Figure 3. Immune changes in placenta of pregnant patients with NMO

(A) Extravillous trophoblasts (EVT) invade through the uterine wall and destroy muscular wall of spiral arteries leading to increase in maternal blood flow into the intervillous space. Uterine CD16^dim CD56^bright natural killer cells (NKCs), which are most frequent leukocyte in decidua, can control the extent of EVT invasion into the uterine myometrium through interactions with major histocompatibility complex (MHC) molecules. Conversely, CD16bright CD56dim are mostly involved in antibody-dependent cell cytotoxicity. EVT cells that express aquaporin-4 (AQP4) antigen in AQP4 antibody–positive patients with NMO may be susceptible to be killed by cytotoxic NKCs within decidua. Furthermore, increased ratio of T-helper (Th) 1/Th2 cells and Th17/T-regulatory (Treg) cells may be involved in pathogenicity of obstetric complications in these patients. (B) Trophoblasts are the cells set in the boundary between maternal and fetal circulation of the placenta. These cells contain AQP4 water channel responsible for transferring nutrition from mother to fetus.
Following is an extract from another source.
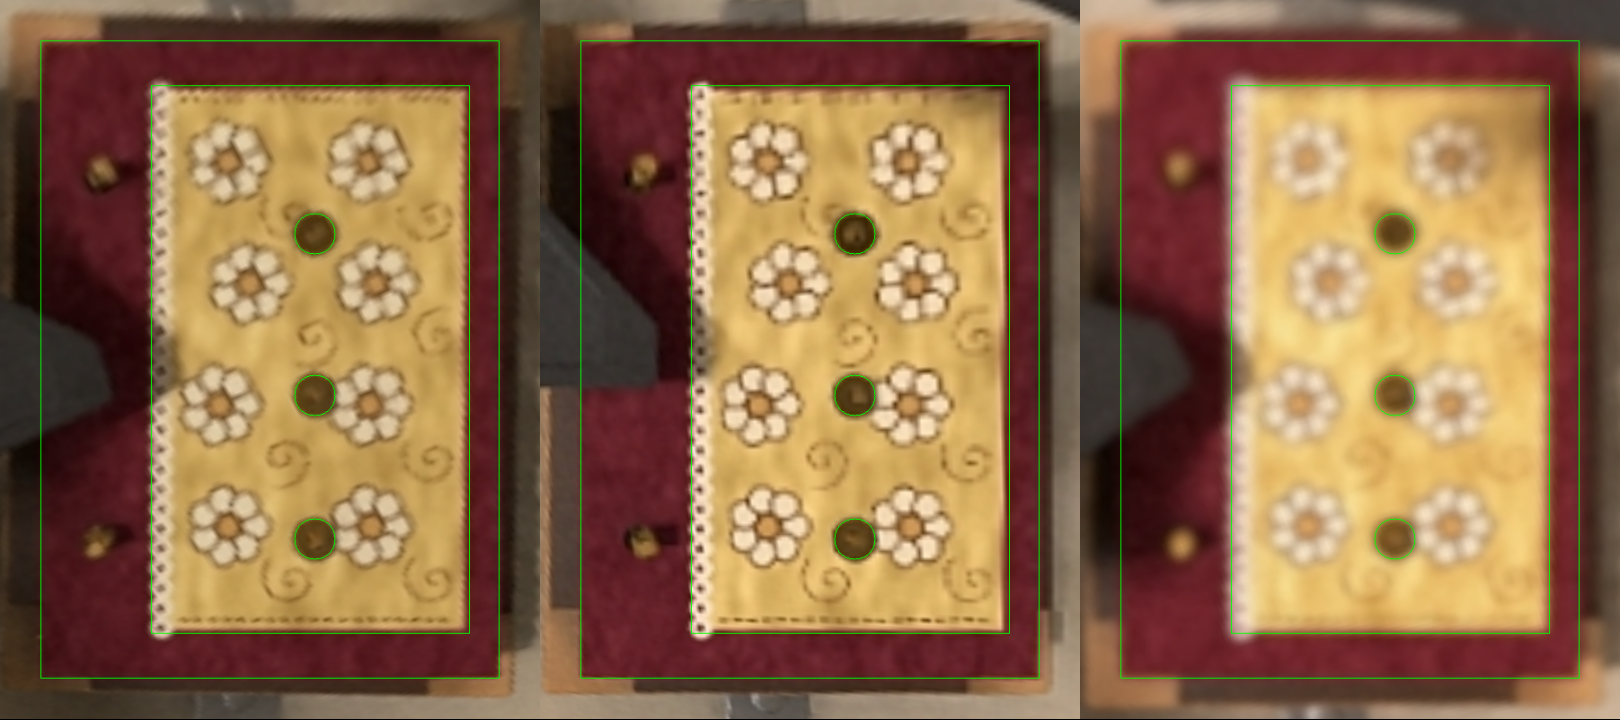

Syncytiotrophoblasts are a special type of trophoblast made from fusion of cytotrophoblast cells. Both syncytitrophoblasts and cytotrophoblasts express AQP4 antigen and regulatory complements, though syncytitrophoblast is more exposed to maternal peripheral blood and AQP4 antibody. Binding AQP4 antibody to AQP4 antigen on syncytitrophoblast cells may activate complement cascade and membrane attack complex deposition, which further cause inflammation and necrosis in placenta. The inhibitory role of regulatory complements on complement activity in placenta of patients with neuromyelitis optica (NMO) is not completely clear. Syncytitrophoblast microparticles (STM) are released into maternal circulation during normal repairing processes or injury of trophoblasts. They cause pregnant patients with NMO to be exposed to more AQP4 antigen. Villous trophoblasts are exposed to maternal blood and lack both MHC classes (I and II). They only release an immunoregulatory nonclassical human leukocyte antigen (G) into the maternal circulation. HLA = human leukocyte antigen.